No estará en un acontecimiento que puede poner un broche de oro a una temporada del ciclismo español que ya es histórica y puede serlo más si se encadenan victorias en el Giro, el Tour, en los Juegos Olímpicos, la Vuelta y el Mundial.
Me siento partícipe de esta temporada a nivel personal y nacional, así como del oro olímpico. Me gustaría serlo también si Óscar, Alejandro o Valverde logran el oro en el mundial.
¿Se atrevería con un pronóstico para el Mundial?
Ojalá hiciesen primero, segundo y tercero y ganara Óscar, que lo vive de forma muy profunda. Tiene la espina clavada por el resfriado que cogió al ir a Pekín, del que no se pudo recuperar para aportar todo lo que quería. Le gustan los Mundiales, los vive de una manera especial y diferente al resto. Para mí sería emotivo que lo consiga porque es una persona que aprecio sin tener en cuenta los mundiales que pueda conquistar.
¿Qué puede contar de su equipo para 2009, el Cervelo?

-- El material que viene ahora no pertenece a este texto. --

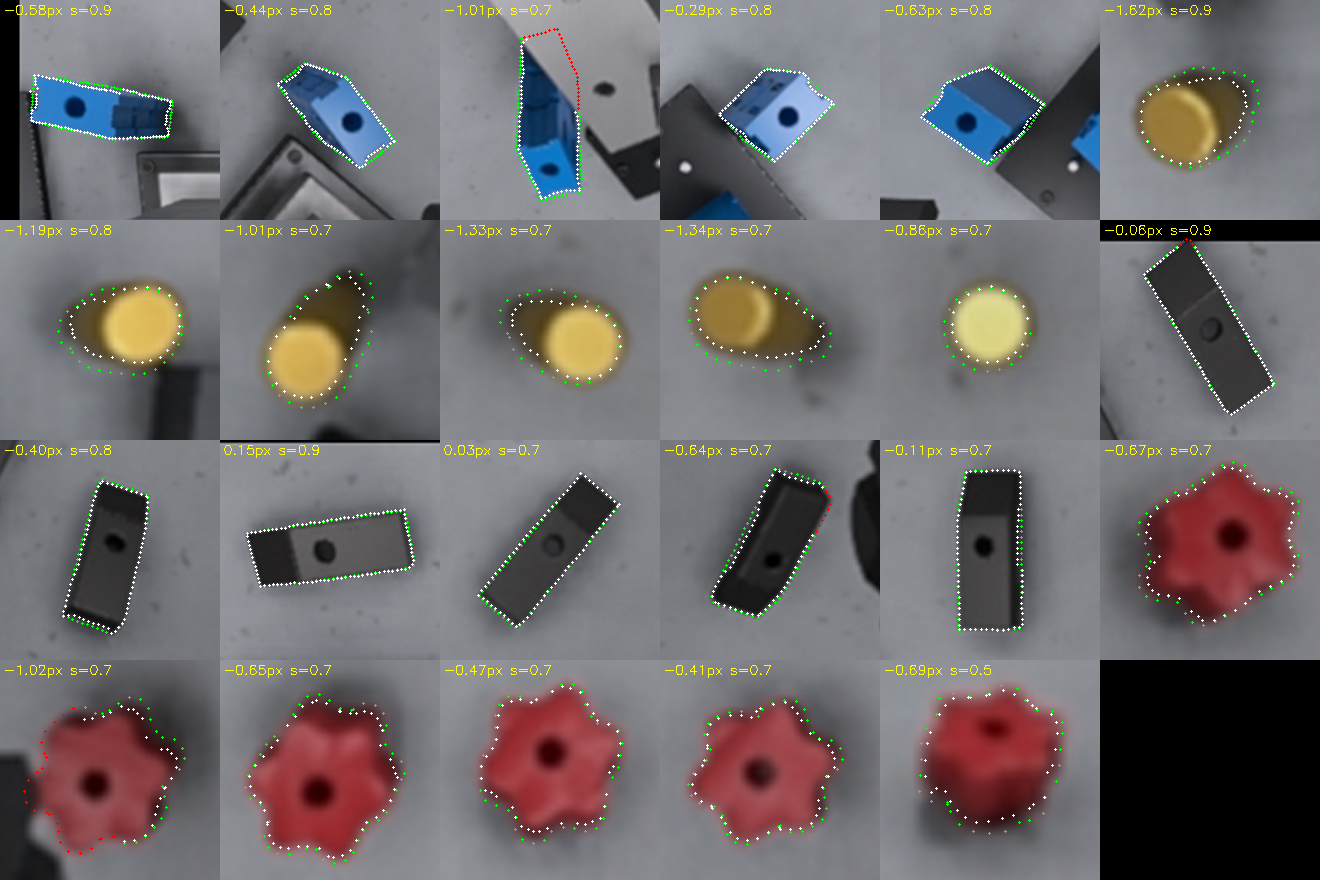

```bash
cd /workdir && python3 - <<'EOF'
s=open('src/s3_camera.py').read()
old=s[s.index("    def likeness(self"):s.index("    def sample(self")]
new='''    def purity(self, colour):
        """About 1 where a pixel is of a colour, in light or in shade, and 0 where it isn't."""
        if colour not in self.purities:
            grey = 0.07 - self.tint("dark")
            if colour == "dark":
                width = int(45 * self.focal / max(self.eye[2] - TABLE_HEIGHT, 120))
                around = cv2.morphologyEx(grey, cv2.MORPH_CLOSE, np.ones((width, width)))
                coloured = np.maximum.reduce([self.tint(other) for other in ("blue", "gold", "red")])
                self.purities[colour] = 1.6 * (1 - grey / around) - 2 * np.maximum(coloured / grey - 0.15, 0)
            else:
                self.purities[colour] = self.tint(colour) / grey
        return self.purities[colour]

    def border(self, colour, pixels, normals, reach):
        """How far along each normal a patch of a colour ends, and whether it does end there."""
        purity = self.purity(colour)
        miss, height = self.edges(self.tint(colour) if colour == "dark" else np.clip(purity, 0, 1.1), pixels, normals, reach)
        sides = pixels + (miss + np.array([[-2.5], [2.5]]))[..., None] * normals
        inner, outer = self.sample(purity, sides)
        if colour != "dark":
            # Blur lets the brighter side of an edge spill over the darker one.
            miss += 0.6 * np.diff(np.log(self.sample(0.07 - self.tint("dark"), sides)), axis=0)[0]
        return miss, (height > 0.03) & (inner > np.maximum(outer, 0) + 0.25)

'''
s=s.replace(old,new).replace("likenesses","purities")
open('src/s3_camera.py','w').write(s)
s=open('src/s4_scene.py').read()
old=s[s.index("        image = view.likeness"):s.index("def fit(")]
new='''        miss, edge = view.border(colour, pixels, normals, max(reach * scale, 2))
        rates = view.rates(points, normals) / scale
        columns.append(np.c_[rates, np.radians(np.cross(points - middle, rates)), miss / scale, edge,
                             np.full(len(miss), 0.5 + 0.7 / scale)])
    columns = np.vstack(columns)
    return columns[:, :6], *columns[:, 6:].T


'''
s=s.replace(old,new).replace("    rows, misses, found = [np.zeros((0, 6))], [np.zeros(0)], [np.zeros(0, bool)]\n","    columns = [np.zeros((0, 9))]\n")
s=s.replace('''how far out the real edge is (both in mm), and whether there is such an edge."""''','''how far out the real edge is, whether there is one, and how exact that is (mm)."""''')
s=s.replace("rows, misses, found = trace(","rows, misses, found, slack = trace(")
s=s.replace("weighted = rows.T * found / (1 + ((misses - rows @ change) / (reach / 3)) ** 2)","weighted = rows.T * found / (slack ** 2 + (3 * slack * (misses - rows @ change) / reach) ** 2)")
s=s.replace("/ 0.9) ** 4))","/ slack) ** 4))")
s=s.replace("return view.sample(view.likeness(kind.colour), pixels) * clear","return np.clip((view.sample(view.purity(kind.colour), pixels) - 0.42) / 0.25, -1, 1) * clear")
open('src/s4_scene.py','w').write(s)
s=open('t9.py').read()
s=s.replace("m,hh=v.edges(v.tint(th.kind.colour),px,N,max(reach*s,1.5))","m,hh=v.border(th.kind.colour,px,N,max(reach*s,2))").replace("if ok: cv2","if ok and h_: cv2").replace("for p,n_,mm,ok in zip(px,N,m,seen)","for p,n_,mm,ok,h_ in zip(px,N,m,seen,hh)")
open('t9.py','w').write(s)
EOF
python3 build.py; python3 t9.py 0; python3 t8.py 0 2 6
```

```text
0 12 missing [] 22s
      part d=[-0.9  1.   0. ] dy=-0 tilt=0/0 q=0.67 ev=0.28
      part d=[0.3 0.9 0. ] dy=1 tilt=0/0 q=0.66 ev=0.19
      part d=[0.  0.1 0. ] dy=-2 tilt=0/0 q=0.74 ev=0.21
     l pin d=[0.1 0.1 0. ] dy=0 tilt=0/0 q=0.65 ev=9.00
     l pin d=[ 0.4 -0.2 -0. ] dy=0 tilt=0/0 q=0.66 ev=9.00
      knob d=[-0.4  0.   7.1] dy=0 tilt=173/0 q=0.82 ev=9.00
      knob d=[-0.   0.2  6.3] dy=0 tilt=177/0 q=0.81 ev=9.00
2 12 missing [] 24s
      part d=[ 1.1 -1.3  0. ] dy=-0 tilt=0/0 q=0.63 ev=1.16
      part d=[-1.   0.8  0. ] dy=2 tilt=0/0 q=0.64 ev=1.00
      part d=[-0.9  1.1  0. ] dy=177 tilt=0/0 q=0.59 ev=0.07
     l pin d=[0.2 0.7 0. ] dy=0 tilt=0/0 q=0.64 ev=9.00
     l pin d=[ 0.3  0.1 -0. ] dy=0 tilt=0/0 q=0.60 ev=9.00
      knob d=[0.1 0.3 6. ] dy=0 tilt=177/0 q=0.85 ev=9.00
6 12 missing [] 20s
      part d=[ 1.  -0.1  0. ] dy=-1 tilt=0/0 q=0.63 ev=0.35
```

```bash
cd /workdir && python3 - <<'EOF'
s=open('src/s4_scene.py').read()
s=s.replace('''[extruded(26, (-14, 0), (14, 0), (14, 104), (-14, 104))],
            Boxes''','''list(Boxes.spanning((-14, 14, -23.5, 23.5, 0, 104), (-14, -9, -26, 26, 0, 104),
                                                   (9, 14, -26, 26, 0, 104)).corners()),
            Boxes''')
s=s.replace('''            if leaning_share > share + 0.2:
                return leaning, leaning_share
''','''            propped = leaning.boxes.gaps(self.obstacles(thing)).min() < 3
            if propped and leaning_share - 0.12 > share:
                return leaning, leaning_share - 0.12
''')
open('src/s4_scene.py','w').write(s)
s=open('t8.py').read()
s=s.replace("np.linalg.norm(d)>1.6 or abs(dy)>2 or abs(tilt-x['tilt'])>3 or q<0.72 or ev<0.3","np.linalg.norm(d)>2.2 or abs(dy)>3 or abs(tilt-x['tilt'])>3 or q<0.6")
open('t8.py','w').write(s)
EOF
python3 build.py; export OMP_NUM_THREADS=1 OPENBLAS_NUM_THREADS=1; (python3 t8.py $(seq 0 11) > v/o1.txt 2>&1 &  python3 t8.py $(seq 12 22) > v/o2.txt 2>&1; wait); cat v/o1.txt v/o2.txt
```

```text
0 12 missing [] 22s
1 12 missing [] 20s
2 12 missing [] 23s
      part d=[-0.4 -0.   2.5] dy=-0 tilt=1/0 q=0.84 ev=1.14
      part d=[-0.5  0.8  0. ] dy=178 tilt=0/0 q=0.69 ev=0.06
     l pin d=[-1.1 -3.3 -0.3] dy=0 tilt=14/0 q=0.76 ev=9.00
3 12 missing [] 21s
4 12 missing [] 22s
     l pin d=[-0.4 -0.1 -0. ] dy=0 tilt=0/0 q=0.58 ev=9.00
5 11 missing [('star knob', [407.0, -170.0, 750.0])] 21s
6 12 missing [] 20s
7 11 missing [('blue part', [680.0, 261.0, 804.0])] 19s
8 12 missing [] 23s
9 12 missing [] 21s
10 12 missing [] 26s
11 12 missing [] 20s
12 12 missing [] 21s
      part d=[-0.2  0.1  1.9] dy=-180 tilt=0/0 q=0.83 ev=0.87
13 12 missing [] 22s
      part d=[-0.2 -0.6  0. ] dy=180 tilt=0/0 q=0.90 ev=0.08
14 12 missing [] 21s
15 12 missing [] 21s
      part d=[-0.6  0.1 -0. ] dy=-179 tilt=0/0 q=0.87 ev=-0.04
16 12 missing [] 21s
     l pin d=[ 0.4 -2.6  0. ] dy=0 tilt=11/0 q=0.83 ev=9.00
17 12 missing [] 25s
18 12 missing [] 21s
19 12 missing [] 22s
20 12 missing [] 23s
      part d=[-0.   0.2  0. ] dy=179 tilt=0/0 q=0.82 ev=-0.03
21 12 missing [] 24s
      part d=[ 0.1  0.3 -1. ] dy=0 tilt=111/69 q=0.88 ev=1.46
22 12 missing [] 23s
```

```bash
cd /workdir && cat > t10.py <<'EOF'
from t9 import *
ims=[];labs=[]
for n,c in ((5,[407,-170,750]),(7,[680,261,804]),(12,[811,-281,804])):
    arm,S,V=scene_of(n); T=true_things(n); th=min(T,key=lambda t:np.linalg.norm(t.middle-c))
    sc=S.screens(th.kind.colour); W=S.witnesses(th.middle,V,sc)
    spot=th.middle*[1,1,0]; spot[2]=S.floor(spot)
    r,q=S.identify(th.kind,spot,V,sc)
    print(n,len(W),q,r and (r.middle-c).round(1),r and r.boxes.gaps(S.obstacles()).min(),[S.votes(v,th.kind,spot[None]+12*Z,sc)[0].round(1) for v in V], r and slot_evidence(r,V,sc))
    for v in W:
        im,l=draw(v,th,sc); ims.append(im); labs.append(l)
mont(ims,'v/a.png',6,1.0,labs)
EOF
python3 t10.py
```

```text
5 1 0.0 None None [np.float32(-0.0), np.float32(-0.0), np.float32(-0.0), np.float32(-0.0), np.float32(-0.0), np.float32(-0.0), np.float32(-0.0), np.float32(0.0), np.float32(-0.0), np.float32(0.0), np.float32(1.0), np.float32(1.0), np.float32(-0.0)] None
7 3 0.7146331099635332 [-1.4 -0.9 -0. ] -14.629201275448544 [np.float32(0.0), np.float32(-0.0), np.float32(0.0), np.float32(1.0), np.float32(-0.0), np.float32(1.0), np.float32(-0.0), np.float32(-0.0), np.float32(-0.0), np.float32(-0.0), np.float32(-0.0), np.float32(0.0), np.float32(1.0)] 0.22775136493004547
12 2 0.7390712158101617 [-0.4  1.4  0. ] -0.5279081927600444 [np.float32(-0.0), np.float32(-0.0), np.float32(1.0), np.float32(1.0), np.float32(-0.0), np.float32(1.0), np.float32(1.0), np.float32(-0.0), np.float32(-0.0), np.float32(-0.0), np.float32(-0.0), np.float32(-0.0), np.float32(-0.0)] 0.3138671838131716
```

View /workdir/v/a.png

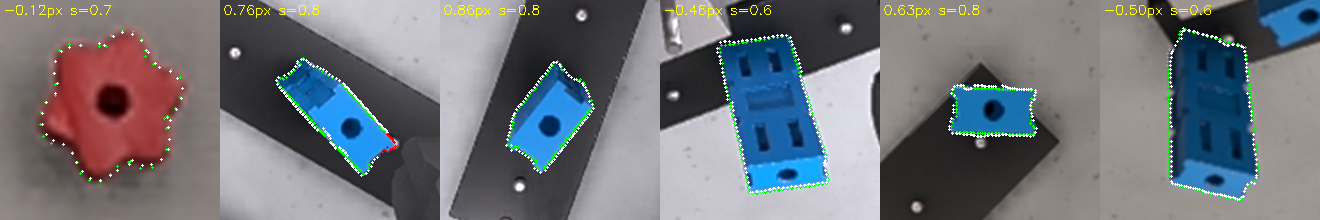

Mi única intención desde el principio, cuando decidí ir a este equipo, y ellos lo saben, era crear una estructura importante que pueda acudir a las carreras más importantes de la temporada, y una de ellas es el Tour de Francia. El equipo que quiero que me acompañe al Tour es uno con experiencia que sabe lo que es correr a nivel internacional y posee consciencia de lo que es esta carrera. También estará Thor Husovhd, que me puede quitar la presión mediática al principio del Tour y darme esa tranquilidad que necesito para descansar, recuperar y afrontar la parte final como me gusta hacerlo. Creo que voy a tener un equipo que me va a respaldar.
¿Qué espera del futuro?
Cuando he decidido esto es porque mi ilusión siempre ha sido, antes de dejar la bicicleta, correr al máximo nivel y hacer las cosas disfrutando de ellas. Este proyecto me da muchas oportunidades para divertirme encima y fuera de la bicicleta. No es fácil organizar todo esto ni crear una estructura nueva, pero me gusta ser una persona creativa para construir cosas, no para destruirlas. La gente de alrededor y yo pensamos de la misma manera y eso me ayuda a poder tomar decisiones de cara al futuro de este equipo y al futuro proyecto que está en marcha. Eso me motiva y lo veo con esa mentalidad.